On our opening reading today, from the book of Judges, God’s people have been oppressed for twenty years by King Jabin. The strength of his oppression is emphasized by the fact that he has nine hundred  iron chariots.

The judges described in this book were not only people who helped citizens resolve conflicts, but also military leaders and charismatic spiritual leaders and sometimes prophets. In our passage this morning, we meet Deborah, the only woman judge in the history of God’s people. Deborah is a highly respected and wise person, People come from long distances to consult her because of her wisdom.

In our passage this morning.
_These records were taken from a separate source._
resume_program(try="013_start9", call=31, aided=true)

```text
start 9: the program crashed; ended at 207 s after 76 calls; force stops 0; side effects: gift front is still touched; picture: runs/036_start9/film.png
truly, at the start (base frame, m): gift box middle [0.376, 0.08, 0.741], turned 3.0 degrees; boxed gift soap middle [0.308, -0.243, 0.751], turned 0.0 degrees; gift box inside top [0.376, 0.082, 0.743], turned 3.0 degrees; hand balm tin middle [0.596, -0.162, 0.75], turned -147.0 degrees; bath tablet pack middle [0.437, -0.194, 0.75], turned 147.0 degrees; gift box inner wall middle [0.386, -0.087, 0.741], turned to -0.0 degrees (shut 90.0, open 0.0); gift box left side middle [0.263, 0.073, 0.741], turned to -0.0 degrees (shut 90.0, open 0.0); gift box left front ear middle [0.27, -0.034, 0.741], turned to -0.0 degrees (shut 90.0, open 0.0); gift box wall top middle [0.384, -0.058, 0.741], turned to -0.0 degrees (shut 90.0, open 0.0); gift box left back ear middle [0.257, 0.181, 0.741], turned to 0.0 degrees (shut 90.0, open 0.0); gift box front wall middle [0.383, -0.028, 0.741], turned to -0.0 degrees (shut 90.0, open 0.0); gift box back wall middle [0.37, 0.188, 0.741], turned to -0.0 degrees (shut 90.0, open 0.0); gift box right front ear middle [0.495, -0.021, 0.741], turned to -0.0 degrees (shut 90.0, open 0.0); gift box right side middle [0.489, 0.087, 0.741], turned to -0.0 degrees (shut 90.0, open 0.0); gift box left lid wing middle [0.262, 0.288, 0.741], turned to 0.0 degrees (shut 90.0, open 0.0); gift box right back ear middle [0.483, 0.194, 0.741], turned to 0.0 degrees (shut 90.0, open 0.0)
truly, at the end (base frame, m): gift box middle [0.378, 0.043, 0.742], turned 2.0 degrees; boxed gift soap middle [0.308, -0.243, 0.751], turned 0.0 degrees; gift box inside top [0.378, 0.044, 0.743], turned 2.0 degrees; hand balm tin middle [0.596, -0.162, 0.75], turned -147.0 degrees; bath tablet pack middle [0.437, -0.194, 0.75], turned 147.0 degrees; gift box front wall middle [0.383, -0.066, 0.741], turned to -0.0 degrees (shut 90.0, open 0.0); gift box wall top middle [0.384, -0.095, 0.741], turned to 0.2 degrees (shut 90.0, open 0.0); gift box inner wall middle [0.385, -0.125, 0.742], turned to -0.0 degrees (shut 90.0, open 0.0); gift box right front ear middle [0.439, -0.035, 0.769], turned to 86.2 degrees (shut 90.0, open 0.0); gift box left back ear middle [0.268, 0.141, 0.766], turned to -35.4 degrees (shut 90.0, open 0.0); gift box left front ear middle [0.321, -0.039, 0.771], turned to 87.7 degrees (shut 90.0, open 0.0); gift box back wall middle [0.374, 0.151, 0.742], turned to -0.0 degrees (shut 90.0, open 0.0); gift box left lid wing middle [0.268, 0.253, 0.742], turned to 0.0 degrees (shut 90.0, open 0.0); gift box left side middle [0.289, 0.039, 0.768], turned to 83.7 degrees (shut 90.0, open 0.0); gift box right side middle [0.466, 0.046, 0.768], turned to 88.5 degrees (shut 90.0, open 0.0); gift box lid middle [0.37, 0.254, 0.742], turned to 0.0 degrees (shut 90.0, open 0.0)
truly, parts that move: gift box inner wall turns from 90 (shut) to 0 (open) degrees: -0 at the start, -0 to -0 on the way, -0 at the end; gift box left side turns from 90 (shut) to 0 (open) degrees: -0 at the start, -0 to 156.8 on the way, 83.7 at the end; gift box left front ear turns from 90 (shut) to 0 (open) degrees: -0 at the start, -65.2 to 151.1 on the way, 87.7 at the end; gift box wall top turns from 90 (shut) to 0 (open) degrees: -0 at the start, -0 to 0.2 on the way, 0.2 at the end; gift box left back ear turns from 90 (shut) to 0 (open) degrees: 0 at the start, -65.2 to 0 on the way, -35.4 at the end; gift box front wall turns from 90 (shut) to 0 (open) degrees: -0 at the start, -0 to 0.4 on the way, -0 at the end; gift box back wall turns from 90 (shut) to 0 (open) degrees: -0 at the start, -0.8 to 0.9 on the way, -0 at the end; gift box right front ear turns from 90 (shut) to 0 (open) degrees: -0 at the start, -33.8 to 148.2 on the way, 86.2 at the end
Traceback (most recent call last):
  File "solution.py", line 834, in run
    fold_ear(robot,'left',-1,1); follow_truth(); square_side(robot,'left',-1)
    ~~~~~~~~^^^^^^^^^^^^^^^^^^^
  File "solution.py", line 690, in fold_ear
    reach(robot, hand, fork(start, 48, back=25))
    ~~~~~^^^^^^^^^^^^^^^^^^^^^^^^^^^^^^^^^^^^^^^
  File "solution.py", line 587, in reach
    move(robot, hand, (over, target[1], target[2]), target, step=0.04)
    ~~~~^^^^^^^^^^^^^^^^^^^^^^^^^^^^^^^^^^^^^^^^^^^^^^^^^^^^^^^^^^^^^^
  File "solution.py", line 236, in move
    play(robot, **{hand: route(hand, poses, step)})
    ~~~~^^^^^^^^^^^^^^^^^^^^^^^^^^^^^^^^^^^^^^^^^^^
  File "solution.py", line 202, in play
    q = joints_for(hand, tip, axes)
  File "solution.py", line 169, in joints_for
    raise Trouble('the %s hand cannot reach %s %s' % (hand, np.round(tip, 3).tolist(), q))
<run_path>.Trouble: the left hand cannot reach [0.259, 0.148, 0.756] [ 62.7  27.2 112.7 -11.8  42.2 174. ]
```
God tells Deborah to let Barak know that God wants Barak to fight the dreaded Jabin.  Actually, Barak will be waging war against Sisera, Jabin’s military leader. In the part that is omitted from our lectionary, Barak says he will not lead the troops into battle unless Deborah goes with him. Barak is an excellent general and Deborah is known as an expert military tactician. With the help of another courageous woman, Jael, they defeat Sisera.

Scholars tell us that the Book of Judges describes events dating back to the twelfth and thirteenth centuries before the birth of our Lord. It is encouraging to think that God’s people had a woman such as Deborah as a spiritual, legal, and military leader thirty-four hundred years ago. All these centuries later, we have elected our first woman Vice-President.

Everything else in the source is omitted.